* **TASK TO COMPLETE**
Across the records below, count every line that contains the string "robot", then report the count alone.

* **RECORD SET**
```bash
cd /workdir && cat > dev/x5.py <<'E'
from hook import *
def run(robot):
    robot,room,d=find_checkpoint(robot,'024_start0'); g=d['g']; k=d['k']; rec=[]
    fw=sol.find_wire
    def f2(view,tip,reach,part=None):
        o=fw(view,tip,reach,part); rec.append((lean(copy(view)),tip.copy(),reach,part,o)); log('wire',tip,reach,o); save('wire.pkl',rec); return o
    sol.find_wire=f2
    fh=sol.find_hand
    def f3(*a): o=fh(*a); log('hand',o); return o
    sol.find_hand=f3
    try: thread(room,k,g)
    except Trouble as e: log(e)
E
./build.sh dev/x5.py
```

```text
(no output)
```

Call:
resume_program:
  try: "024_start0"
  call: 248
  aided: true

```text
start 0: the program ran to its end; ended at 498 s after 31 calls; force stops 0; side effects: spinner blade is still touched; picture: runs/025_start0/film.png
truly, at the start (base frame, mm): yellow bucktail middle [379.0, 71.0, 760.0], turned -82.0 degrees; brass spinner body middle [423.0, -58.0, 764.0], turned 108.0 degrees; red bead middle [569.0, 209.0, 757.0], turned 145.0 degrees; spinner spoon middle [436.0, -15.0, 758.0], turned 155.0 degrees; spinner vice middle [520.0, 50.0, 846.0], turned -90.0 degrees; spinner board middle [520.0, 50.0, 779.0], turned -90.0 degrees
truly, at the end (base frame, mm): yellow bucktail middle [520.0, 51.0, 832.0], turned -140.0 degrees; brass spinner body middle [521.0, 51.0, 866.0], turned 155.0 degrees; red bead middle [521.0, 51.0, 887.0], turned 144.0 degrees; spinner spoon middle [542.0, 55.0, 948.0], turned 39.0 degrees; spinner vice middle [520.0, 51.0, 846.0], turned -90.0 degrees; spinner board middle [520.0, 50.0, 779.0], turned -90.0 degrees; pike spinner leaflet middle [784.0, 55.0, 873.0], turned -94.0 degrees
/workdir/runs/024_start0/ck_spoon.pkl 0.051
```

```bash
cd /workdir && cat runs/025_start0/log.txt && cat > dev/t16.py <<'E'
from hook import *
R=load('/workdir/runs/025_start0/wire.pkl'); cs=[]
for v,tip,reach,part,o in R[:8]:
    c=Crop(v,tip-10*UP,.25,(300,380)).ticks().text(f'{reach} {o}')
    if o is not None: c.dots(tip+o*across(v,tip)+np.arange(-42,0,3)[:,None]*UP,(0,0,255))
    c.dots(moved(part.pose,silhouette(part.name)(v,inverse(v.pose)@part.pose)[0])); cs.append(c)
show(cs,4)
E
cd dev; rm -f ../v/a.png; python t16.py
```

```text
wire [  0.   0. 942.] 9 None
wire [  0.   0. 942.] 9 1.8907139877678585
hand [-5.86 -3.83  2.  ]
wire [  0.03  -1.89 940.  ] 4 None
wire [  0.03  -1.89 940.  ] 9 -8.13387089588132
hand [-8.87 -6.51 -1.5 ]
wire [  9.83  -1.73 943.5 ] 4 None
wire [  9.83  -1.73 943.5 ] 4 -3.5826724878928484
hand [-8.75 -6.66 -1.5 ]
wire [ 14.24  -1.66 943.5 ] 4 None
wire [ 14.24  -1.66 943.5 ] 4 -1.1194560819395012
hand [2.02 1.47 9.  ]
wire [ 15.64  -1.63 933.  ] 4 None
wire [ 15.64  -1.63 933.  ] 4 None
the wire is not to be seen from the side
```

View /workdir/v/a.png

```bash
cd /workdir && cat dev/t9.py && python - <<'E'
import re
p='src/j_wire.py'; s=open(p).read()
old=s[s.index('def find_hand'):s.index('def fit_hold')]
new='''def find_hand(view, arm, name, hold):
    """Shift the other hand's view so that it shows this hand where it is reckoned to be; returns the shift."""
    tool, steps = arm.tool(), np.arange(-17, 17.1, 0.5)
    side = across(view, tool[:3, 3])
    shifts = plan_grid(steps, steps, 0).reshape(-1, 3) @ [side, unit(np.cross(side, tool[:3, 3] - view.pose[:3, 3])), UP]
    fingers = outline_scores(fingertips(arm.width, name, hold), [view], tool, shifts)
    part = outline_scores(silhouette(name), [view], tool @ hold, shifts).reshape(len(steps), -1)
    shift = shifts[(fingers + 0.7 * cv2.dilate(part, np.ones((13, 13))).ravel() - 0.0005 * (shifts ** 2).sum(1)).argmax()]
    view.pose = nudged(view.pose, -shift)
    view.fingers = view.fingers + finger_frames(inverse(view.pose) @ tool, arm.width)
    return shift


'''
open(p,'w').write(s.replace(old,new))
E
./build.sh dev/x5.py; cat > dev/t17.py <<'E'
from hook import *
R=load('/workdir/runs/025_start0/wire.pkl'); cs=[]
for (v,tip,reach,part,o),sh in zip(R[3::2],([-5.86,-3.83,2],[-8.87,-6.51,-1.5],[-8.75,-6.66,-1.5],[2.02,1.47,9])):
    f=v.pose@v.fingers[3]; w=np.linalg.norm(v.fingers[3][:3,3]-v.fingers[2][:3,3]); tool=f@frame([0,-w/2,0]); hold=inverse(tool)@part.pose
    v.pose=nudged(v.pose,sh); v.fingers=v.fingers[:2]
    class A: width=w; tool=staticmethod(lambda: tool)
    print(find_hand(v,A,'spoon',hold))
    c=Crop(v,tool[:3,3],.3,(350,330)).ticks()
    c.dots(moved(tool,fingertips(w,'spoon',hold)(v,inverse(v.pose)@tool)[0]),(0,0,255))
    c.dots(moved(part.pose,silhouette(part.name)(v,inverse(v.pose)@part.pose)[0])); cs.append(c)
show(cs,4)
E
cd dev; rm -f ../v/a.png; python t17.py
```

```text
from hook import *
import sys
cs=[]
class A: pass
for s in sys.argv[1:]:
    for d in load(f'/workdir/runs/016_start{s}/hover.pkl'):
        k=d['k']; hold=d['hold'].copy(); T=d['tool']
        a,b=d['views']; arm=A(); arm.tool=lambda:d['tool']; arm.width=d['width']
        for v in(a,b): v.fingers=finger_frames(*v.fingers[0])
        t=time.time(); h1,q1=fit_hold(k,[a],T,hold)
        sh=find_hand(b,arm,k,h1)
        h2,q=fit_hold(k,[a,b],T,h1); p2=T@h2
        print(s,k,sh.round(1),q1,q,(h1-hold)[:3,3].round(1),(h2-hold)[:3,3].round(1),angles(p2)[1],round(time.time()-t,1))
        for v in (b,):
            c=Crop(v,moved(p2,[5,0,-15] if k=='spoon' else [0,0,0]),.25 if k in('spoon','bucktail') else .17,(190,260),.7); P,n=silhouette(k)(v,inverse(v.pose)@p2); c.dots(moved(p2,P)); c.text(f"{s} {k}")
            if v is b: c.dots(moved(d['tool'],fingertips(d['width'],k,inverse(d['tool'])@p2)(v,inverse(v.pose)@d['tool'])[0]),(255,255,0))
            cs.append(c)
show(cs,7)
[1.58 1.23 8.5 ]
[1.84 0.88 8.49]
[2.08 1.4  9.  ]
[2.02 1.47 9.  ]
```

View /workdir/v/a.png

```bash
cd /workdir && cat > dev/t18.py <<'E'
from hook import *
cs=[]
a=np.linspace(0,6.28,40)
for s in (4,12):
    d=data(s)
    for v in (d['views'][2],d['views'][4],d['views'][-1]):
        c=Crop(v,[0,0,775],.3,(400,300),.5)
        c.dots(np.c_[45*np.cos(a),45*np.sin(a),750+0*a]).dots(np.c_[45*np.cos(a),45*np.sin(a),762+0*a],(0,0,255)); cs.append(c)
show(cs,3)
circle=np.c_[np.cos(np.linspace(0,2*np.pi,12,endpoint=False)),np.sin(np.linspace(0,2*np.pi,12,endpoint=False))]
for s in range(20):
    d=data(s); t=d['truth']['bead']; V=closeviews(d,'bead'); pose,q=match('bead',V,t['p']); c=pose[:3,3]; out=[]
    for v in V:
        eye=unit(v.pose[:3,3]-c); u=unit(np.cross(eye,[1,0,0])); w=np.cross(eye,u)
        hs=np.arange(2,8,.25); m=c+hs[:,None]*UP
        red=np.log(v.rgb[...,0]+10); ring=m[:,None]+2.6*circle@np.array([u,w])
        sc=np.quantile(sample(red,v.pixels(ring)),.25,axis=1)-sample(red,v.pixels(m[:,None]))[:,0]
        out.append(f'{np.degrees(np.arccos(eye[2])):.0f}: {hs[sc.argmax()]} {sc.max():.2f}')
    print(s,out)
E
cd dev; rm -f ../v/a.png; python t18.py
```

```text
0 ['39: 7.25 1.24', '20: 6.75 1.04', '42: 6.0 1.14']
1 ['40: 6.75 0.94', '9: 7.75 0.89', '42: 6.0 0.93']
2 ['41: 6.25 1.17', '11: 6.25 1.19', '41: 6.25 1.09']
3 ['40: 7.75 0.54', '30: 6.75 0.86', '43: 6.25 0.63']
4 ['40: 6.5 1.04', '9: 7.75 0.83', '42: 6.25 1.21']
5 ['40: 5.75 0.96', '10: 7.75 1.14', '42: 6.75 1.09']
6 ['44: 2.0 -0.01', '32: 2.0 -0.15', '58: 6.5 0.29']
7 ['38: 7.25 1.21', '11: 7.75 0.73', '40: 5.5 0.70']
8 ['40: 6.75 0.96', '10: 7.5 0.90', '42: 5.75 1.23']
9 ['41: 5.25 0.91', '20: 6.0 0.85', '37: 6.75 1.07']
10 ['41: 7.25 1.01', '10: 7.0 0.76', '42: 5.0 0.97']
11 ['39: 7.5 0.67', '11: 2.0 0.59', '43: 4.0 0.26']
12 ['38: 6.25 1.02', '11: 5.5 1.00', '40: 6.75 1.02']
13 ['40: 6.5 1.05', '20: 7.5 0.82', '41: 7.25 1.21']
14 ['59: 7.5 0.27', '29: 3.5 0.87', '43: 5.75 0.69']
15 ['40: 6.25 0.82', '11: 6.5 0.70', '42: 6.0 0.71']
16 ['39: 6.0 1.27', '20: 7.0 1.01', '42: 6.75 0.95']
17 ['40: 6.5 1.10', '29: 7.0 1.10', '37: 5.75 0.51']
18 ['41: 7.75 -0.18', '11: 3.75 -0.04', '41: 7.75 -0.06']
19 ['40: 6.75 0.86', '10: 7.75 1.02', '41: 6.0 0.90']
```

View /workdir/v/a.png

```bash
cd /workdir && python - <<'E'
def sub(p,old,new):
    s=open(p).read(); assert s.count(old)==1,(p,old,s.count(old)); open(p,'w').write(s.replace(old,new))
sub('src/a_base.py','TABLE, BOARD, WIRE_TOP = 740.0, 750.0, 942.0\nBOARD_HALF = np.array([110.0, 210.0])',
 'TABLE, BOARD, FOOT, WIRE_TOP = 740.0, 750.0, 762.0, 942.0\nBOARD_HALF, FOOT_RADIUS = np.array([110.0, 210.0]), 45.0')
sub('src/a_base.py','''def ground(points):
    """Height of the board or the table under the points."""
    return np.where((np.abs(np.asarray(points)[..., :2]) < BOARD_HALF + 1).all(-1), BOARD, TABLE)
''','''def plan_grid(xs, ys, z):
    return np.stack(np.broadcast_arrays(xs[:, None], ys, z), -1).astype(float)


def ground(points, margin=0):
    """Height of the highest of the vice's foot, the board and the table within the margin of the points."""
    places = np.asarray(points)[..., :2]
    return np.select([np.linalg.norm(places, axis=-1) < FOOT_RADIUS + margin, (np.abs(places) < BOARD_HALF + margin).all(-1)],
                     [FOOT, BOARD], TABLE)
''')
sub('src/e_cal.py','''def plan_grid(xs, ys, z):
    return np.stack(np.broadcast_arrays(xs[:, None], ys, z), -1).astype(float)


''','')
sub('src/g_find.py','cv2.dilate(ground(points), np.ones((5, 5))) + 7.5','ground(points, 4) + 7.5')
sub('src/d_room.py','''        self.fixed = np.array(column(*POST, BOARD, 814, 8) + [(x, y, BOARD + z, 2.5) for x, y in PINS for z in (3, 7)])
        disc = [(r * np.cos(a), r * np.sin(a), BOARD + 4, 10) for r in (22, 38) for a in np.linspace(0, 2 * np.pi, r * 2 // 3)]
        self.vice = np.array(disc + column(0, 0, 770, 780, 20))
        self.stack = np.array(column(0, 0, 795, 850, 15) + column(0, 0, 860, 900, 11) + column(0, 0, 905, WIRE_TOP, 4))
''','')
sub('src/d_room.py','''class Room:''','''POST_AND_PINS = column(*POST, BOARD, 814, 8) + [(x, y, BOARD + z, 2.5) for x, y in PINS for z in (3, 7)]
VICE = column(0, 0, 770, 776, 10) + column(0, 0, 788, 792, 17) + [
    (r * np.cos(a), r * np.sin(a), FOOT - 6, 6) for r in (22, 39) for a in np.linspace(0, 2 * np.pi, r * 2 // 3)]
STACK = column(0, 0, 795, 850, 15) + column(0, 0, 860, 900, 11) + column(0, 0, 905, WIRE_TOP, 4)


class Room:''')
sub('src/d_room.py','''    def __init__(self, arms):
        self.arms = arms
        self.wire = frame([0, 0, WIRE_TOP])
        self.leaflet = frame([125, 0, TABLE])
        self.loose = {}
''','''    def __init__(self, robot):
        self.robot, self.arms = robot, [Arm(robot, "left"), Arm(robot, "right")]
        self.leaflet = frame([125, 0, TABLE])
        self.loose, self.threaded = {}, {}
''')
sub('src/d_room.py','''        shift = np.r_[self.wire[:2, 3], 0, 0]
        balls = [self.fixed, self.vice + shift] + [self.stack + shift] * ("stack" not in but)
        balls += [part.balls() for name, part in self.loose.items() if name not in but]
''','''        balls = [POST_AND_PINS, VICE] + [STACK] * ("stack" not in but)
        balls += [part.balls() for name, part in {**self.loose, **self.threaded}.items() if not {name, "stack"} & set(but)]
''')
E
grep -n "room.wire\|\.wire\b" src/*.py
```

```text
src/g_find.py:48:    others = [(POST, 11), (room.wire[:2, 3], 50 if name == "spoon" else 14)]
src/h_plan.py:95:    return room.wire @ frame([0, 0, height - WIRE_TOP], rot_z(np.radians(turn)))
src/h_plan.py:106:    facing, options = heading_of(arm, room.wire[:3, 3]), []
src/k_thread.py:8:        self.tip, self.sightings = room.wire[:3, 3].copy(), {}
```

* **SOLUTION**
4